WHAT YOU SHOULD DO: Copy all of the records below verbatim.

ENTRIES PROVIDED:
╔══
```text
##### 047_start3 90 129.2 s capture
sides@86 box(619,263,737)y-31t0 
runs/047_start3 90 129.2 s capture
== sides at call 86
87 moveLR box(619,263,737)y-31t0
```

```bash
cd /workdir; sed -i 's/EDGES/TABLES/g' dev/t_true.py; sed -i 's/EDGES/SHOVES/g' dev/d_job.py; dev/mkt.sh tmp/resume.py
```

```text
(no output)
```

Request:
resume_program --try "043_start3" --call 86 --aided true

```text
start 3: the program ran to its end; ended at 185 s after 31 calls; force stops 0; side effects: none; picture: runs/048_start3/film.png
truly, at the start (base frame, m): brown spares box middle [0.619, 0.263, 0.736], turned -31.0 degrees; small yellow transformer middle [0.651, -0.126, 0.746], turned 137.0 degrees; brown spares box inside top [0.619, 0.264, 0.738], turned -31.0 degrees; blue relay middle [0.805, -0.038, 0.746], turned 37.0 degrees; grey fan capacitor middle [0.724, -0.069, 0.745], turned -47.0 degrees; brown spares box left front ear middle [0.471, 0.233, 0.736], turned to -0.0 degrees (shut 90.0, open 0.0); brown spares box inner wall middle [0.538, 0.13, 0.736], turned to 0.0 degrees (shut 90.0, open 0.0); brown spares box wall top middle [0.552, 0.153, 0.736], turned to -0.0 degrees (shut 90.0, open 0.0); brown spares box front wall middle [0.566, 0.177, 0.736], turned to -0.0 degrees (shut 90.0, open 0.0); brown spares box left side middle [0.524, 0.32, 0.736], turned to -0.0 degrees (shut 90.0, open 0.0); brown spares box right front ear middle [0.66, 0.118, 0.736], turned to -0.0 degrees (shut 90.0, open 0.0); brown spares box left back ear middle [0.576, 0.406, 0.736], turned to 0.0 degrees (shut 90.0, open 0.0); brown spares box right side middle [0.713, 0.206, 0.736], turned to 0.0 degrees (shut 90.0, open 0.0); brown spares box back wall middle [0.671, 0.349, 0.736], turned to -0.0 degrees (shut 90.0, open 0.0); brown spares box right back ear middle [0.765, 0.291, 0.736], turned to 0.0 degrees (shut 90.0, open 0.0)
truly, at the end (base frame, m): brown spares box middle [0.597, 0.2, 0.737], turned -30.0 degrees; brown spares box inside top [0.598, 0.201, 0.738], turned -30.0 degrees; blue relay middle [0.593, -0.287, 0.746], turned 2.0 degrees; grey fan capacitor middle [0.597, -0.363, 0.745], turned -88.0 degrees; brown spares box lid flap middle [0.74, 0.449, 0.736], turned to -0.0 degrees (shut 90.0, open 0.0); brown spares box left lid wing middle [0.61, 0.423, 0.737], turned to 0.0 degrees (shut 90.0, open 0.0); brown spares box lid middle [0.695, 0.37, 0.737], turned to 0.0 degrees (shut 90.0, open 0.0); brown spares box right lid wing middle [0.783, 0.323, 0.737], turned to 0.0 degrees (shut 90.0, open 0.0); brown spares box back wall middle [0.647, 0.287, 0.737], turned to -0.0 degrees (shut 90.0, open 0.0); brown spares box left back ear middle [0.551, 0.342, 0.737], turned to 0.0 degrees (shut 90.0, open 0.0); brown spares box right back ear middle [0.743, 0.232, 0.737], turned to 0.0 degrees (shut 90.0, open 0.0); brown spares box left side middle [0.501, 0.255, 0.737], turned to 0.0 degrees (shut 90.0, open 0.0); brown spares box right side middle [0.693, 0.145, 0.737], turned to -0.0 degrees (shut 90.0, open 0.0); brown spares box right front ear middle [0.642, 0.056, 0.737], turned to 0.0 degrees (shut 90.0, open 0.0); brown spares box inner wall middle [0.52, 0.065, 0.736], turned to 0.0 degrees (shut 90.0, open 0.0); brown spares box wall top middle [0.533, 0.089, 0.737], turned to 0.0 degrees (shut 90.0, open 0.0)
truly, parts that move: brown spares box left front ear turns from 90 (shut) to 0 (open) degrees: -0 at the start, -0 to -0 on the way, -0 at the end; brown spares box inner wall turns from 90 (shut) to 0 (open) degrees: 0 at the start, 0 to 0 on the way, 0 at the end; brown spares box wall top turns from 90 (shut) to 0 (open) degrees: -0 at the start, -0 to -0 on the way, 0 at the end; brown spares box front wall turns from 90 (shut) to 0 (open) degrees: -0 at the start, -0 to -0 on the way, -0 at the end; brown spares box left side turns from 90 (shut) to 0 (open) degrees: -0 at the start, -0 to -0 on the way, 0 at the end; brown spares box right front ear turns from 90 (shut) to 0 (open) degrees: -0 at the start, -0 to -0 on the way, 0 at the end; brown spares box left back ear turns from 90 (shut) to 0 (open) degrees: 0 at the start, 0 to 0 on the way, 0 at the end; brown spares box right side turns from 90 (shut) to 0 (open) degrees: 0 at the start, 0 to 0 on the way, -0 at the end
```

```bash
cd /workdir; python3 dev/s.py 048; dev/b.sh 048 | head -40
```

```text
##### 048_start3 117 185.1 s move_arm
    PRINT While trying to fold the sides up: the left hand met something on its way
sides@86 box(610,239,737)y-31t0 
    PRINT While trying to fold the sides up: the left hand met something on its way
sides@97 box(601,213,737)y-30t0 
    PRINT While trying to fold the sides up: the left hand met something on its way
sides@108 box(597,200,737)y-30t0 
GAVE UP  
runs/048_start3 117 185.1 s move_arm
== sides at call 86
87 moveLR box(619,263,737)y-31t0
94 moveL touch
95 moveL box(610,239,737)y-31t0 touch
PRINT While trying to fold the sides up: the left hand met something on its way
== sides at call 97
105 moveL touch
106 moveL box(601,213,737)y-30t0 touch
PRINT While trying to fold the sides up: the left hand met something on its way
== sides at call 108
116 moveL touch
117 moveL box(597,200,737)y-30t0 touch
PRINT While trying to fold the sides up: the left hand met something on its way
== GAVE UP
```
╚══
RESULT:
```text
##### 047_start3 90 129.2 s capture
sides@86 box(619,263,737)y-31t0 
runs/047_start3 90 129.2 s capture
== sides at call 86
87 moveLR box(619,263,737)y-31t0
```

```bash
cd /workdir; sed -i 's/EDGES/TABLES/g' dev/t_true.py; sed -i 's/EDGES/SHOVES/g' dev/d_job.py; dev/mkt.sh tmp/resume.py
```

```text
(no output)
```

Request:
resume_program --try "043_start3" --call 86 --aided true

```text
start 3: the program ran to its end; ended at 185 s after 31 calls; force stops 0; side effects: none; picture: runs/048_start3/film.png
truly, at the start (base frame, m): brown spares box middle [0.619, 0.263, 0.736], turned -31.0 degrees; small yellow transformer middle [0.651, -0.126, 0.746], turned 137.0 degrees; brown spares box inside top [0.619, 0.264, 0.738], turned -31.0 degrees; blue relay middle [0.805, -0.038, 0.746], turned 37.0 degrees; grey fan capacitor middle [0.724, -0.069, 0.745], turned -47.0 degrees; brown spares box left front ear middle [0.471, 0.233, 0.736], turned to -0.0 degrees (shut 90.0, open 0.0); brown spares box inner wall middle [0.538, 0.13, 0.736], turned to 0.0 degrees (shut 90.0, open 0.0); brown spares box wall top middle [0.552, 0.153, 0.736], turned to -0.0 degrees (shut 90.0, open 0.0); brown spares box front wall middle [0.566, 0.177, 0.736], turned to -0.0 degrees (shut 90.0, open 0.0); brown spares box left side middle [0.524, 0.32, 0.736], turned to -0.0 degrees (shut 90.0, open 0.0); brown spares box right front ear middle [0.66, 0.118, 0.736], turned to -0.0 degrees (shut 90.0, open 0.0); brown spares box left back ear middle [0.576, 0.406, 0.736], turned to 0.0 degrees (shut 90.0, open 0.0); brown spares box right side middle [0.713, 0.206, 0.736], turned to 0.0 degrees (shut 90.0, open 0.0); brown spares box back wall middle [0.671, 0.349, 0.736], turned to -0.0 degrees (shut 90.0, open 0.0); brown spares box right back ear middle [0.765, 0.291, 0.736], turned to 0.0 degrees (shut 90.0, open 0.0)
truly, at the end (base frame, m): brown spares box middle [0.597, 0.2, 0.737], turned -30.0 degrees; brown spares box inside top [0.598, 0.201, 0.738], turned -30.0 degrees; blue relay middle [0.593, -0.287, 0.746], turned 2.0 degrees; grey fan capacitor middle [0.597, -0.363, 0.745], turned -88.0 degrees; brown spares box lid flap middle [0.74, 0.449, 0.736], turned to -0.0 degrees (shut 90.0, open 0.0); brown spares box left lid wing middle [0.61, 0.423, 0.737], turned to 0.0 degrees (shut 90.0, open 0.0); brown spares box lid middle [0.695, 0.37, 0.737], turned to 0.0 degrees (shut 90.0, open 0.0); brown spares box right lid wing middle [0.783, 0.323, 0.737], turned to 0.0 degrees (shut 90.0, open 0.0); brown spares box back wall middle [0.647, 0.287, 0.737], turned to -0.0 degrees (shut 90.0, open 0.0); brown spares box left back ear middle [0.551, 0.342, 0.737], turned to 0.0 degrees (shut 90.0, open 0.0); brown spares box right back ear middle [0.743, 0.232, 0.737], turned to 0.0 degrees (shut 90.0, open 0.0); brown spares box left side middle [0.501, 0.255, 0.737], turned to 0.0 degrees (shut 90.0, open 0.0); brown spares box right side middle [0.693, 0.145, 0.737], turned to -0.0 degrees (shut 90.0, open 0.0); brown spares box right front ear middle [0.642, 0.056, 0.737], turned to 0.0 degrees (shut 90.0, open 0.0); brown spares box inner wall middle [0.52, 0.065, 0.736], turned to 0.0 degrees (shut 90.0, open 0.0); brown spares box wall top middle [0.533, 0.089, 0.737], turned to 0.0 degrees (shut 90.0, open 0.0)
truly, parts that move: brown spares box left front ear turns from 90 (shut) to 0 (open) degrees: -0 at the start, -0 to -0 on the way, -0 at the end; brown spares box inner wall turns from 90 (shut) to 0 (open) degrees: 0 at the start, 0 to 0 on the way, 0 at the end; brown spares box wall top turns from 90 (shut) to 0 (open) degrees: -0 at the start, -0 to -0 on the way, 0 at the end; brown spares box front wall turns from 90 (shut) to 0 (open) degrees: -0 at the start, -0 to -0 on the way, -0 at the end; brown spares box left side turns from 90 (shut) to 0 (open) degrees: -0 at the start, -0 to -0 on the way, 0 at the end; brown spares box right front ear turns from 90 (shut) to 0 (open) degrees: -0 at the start, -0 to -0 on the way, 0 at the end; brown spares box left back ear turns from 90 (shut) to 0 (open) degrees: 0 at the start, 0 to 0 on the way, 0 at the end; brown spares box right side turns from 90 (shut) to 0 (open) degrees: 0 at the start, 0 to 0 on the way, -0 at the end
```

```bash
cd /workdir; python3 dev/s.py 048; dev/b.sh 048 | head -40
```

```text
##### 048_start3 117 185.1 s move_arm
    PRINT While trying to fold the sides up: the left hand met something on its way
sides@86 box(610,239,737)y-31t0 
    PRINT While trying to fold the sides up: the left hand met something on its way
sides@97 box(601,213,737)y-30t0 
    PRINT While trying to fold the sides up: the left hand met something on its way
sides@108 box(597,200,737)y-30t0 
GAVE UP  
runs/048_start3 117 185.1 s move_arm
== sides at call 86
87 moveLR box(619,263,737)y-31t0
94 moveL touch
95 moveL box(610,239,737)y-31t0 touch
PRINT While trying to fold the sides up: the left hand met something on its way
== sides at call 97
105 moveL touch
106 moveL box(601,213,737)y-30t0 touch
PRINT While trying to fold the sides up: the left hand met something on its way
== sides at call 108
116 moveL touch
117 moveL box(597,200,737)y-30t0 touch
PRINT While trying to fold the sides up: the left hand met something on its way
== GAVE UP
```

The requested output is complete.